With games, my epiphany was at the hands of James Ernest,
showman, poker player, game designer and CEO of Cheapass Games. James was the first person
to challenge me to separate the game experience–the social involvement,
metagame aspects and material components involved with playing a game–and think
about the mechanics and rules that make up a game as a device for social
experiences. It let me experience (and, nowadays, evaluate) games not only for
their emotional and social pleasures, but to appreciate WHY a game does or does
not work on a purely mechanical level, and then see how the game experience
either magnifies or obscures a design’s mechanics.
For alcohol, it was a 2007 NPR interview with Jeff Berry,
upon the publication of Beachbum Berry’s Sippin' Safari. The book is a
celebration of the tiki craze in the US, and the interview focused on the
Zombie–a drink normally presented as five random rums, pineapple juice, and
whatever else fruit juice was on clearance at the dollar store last week. This
is a drink that was shrouded in mystery and history, and Jeff told a story of
corporate espionage, detective work, and sheer joy for the topic that
absolutely hooked me (well, at least made me go out, buy the book, and act as
the starting point for another story that I’ll tell later this year).

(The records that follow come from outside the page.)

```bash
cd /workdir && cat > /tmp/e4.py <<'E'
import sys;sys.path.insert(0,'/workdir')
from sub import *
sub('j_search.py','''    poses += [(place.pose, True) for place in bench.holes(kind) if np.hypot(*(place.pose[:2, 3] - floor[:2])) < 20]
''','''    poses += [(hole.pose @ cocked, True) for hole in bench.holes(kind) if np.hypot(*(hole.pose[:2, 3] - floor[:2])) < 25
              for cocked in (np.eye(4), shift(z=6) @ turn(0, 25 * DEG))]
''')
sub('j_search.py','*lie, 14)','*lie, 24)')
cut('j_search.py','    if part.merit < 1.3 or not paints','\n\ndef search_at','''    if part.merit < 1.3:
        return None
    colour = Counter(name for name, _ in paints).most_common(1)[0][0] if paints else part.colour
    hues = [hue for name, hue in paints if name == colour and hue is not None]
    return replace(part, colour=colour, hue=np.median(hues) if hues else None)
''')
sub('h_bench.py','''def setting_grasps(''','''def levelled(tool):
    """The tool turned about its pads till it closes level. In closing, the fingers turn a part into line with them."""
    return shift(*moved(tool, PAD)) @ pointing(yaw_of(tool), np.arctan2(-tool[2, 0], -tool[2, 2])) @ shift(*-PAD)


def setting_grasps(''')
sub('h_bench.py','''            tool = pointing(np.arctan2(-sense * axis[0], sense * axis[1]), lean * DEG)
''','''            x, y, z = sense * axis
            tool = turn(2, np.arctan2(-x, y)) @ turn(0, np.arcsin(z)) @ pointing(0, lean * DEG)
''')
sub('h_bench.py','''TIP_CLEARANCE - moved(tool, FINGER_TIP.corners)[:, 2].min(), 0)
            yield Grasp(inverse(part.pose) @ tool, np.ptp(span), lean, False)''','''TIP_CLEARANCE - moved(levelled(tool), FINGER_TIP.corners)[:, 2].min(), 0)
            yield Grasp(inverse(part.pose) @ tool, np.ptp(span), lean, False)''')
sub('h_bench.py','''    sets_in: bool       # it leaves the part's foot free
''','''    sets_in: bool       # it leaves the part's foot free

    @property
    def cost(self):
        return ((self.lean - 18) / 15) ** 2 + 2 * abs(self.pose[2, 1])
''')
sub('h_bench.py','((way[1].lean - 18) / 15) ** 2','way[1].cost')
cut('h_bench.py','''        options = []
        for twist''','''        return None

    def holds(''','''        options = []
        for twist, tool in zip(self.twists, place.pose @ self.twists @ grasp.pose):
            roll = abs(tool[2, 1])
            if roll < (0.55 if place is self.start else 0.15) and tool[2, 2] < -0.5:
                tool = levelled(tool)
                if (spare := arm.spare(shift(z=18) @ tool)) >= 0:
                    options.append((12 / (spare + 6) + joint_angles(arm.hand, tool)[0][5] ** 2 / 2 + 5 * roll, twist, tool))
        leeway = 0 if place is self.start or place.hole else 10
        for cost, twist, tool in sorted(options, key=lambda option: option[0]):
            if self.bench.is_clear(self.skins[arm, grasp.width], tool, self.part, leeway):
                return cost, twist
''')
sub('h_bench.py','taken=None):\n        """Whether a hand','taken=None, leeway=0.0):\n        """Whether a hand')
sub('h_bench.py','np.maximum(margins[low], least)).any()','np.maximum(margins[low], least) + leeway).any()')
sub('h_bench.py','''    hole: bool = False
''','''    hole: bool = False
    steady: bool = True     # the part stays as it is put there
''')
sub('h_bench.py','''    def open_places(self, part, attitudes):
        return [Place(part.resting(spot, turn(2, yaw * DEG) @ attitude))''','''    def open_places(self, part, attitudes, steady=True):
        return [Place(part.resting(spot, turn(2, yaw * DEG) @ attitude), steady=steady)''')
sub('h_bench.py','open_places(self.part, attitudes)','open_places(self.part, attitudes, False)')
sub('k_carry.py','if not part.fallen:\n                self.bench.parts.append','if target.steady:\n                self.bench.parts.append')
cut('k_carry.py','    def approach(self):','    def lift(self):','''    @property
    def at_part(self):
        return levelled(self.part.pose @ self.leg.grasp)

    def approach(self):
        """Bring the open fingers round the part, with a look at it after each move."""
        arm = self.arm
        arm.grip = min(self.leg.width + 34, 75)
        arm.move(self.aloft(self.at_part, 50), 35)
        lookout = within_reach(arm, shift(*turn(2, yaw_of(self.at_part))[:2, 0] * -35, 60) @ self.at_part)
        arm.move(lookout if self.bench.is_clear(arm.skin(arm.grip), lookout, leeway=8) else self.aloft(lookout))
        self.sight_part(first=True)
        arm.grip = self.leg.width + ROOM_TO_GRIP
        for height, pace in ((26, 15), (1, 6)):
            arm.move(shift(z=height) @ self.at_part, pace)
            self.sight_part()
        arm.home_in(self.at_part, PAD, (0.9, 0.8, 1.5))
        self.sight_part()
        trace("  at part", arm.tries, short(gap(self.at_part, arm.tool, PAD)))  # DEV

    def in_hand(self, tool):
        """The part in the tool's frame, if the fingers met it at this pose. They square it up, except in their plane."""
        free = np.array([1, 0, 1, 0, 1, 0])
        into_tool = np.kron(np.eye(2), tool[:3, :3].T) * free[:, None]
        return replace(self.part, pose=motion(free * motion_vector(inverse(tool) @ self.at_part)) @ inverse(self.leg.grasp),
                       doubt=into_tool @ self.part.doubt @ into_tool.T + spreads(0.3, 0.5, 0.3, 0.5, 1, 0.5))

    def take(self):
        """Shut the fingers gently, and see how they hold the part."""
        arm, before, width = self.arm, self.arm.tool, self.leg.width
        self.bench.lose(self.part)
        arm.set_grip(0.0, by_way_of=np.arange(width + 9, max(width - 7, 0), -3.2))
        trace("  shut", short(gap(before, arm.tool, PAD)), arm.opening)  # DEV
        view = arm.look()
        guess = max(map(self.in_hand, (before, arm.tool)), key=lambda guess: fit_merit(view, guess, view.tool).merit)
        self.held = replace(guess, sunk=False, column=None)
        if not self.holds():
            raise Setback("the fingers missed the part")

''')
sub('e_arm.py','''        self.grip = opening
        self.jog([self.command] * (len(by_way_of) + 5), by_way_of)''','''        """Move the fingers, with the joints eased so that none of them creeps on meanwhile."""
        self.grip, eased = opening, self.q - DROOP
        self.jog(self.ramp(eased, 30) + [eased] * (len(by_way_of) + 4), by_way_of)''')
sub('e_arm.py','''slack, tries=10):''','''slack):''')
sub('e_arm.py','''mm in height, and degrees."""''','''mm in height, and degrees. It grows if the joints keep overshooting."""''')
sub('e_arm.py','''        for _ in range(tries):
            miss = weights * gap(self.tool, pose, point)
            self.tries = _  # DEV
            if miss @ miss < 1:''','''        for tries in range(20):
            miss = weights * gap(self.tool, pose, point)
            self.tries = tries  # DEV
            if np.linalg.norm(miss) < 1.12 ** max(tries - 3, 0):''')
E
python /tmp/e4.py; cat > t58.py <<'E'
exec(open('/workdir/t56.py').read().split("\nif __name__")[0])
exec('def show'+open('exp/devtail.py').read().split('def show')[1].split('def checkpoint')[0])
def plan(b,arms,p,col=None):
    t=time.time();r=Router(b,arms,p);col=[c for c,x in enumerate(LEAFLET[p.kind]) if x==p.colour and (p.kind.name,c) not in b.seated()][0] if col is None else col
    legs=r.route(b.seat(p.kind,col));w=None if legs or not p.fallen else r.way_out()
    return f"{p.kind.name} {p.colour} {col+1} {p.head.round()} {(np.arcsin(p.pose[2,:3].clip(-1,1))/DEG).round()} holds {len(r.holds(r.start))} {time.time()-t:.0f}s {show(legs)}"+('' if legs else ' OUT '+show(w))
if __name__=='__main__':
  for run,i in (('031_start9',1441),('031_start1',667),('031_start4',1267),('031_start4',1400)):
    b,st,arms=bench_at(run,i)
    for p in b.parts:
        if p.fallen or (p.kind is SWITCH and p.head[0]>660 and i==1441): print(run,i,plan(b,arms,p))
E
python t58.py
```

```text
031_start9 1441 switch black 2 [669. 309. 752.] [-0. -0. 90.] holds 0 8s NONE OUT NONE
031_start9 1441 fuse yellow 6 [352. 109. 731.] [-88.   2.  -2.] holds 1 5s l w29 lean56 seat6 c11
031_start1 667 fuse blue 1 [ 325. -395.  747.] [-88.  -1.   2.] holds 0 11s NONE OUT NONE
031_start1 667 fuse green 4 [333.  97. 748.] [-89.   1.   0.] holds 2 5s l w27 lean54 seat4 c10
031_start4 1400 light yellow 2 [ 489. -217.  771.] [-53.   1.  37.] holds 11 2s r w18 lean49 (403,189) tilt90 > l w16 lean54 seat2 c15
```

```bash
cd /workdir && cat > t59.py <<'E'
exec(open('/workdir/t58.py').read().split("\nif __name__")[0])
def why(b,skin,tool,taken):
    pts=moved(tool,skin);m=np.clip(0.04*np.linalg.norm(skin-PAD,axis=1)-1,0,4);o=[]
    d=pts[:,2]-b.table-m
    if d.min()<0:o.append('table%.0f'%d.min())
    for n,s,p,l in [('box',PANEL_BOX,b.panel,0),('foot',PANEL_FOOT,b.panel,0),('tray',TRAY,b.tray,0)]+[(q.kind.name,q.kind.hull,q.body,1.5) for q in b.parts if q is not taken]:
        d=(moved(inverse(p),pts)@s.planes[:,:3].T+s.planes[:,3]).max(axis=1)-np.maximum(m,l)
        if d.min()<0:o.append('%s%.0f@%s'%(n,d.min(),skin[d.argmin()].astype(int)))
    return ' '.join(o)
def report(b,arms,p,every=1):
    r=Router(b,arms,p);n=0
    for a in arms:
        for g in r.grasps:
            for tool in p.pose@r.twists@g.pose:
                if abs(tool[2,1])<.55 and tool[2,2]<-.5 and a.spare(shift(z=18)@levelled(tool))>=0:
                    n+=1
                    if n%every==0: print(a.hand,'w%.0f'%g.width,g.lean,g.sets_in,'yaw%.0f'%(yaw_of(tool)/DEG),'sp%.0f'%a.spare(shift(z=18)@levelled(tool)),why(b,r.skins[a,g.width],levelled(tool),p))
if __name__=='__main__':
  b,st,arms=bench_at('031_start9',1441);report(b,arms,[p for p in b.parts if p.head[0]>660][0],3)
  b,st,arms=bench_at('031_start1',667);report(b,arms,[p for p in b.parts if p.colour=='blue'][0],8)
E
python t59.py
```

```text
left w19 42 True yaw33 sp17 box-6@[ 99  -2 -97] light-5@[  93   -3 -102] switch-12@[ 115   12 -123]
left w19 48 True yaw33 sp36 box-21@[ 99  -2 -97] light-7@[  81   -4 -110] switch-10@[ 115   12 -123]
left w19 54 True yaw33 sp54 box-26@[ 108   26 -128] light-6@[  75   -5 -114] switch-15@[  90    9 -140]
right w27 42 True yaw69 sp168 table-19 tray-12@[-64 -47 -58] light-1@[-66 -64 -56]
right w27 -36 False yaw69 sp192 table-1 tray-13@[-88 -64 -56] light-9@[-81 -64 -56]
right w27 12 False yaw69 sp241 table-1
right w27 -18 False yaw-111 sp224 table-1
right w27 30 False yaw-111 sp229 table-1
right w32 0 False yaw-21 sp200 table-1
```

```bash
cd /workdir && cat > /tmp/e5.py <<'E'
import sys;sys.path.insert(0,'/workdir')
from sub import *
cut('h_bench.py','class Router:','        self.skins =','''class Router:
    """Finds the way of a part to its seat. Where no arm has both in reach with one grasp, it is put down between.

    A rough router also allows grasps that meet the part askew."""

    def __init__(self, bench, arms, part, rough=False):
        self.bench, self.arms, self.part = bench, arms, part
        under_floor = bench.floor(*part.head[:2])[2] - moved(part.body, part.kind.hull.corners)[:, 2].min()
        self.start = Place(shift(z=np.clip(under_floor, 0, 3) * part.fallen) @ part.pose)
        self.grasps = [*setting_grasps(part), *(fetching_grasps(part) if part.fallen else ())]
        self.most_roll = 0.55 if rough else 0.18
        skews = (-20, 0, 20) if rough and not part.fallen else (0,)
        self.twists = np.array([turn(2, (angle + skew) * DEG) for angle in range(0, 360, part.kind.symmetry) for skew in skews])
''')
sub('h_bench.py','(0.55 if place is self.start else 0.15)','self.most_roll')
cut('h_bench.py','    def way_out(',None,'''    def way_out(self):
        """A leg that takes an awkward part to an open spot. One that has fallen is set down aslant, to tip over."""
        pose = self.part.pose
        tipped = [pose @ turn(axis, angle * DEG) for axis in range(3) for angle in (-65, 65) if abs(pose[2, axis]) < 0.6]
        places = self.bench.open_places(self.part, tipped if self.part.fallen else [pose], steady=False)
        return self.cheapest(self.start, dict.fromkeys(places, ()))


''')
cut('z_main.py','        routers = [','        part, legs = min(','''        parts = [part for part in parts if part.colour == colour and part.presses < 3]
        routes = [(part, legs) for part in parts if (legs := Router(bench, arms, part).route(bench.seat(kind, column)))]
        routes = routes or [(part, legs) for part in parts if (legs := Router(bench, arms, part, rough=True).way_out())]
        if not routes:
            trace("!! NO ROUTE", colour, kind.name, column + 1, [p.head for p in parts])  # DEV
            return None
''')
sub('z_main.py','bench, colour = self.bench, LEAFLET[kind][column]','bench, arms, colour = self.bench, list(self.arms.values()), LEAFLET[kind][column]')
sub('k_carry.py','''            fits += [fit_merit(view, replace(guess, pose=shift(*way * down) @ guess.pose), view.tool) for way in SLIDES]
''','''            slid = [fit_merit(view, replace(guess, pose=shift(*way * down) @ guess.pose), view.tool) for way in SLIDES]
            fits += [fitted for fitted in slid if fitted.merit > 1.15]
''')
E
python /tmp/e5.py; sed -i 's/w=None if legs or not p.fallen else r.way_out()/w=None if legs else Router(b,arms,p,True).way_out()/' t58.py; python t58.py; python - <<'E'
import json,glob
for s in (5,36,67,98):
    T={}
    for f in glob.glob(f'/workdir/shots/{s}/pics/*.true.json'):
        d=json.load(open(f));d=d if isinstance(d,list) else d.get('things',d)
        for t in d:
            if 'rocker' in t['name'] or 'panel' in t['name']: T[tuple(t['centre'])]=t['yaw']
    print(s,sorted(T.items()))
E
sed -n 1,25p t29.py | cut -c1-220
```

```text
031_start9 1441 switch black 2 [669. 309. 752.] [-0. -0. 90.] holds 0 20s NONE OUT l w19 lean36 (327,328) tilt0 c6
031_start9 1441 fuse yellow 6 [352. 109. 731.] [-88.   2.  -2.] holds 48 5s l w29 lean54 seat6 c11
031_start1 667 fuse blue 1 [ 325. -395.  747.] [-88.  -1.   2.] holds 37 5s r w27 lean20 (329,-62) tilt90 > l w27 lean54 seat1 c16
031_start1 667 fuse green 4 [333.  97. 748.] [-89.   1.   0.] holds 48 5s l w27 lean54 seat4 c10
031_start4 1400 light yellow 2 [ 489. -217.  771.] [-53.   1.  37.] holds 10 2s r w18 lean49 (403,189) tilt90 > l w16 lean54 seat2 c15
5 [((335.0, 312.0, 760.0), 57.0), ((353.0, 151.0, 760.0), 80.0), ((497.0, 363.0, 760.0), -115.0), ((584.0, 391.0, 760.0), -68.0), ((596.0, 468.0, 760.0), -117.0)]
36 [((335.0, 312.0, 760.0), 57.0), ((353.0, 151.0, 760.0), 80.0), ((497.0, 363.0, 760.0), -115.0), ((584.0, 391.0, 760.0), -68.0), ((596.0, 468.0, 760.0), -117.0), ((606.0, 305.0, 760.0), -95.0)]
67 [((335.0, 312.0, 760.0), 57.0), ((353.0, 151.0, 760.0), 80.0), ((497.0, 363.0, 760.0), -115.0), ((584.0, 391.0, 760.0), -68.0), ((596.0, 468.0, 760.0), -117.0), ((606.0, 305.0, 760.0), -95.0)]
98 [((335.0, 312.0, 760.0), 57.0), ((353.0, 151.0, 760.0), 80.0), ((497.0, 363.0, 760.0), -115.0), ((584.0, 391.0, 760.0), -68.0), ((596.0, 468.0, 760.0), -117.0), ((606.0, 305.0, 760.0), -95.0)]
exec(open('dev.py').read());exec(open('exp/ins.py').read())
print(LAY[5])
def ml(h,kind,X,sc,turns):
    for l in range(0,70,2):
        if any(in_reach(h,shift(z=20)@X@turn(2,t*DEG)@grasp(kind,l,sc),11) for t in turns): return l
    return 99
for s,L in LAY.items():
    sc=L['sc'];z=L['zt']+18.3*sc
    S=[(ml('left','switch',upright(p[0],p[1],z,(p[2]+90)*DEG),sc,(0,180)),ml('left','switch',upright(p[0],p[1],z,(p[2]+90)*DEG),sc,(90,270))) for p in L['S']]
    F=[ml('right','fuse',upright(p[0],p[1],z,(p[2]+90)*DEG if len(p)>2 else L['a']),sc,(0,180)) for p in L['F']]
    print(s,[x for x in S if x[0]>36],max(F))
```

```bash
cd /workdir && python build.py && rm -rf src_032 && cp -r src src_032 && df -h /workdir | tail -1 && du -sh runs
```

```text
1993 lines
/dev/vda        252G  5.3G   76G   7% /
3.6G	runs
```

All of a sudden, alcohol became a medium of creation isolated
from the usual social trappings. With a palette of ingredients millennia in the
creation, I now had a sense of how to play with a well-stocked bar to make
drinks and appreciate how the component parts combine to create something
better.
This also brought me into the mixologist craze, and what an
interesting experience that has been. I’ve discovered some great bars, tried
some fairly exotic mixers, liquors and drinks, and certainly broadened my
appreciation for what can be done with alcohol. Things like shrub and falernum
are now recipes I can rattle off from memory, and the complexity and subtleties
of a contemporary cocktail can be a marvelous opportunity to simultaneously
drink and dissect.
That said, a 2011 issue of Imbibe featured an interview with Ray Foley, a voice for working bartenders and bar service for decades and who has
both a passion for bartending and scorn for those who would push the occupation
of bartender into a niche, boutique corner of the industry. This is the man who
invented the fuzzy navel, and say what you want about the joys of homemade
cardamom-infused limoncello, Ray Foley has been responsible for serving more
drinks than you or I ever will. A good drink should be shared, and the easier
and more accessible a drink is, the more people that will have the opportunity
to enjoy it.
I am not an expert, or even trying to achieve that status (I
have friends who are far more
gifted in that regard), but on this blog I’ll try to walk the line between
highbrow and lowbrow, a hand extended into each world, trying to snag things
that everyone will find, if not necessarily practical or to their tastes, at
least interesting to hear about.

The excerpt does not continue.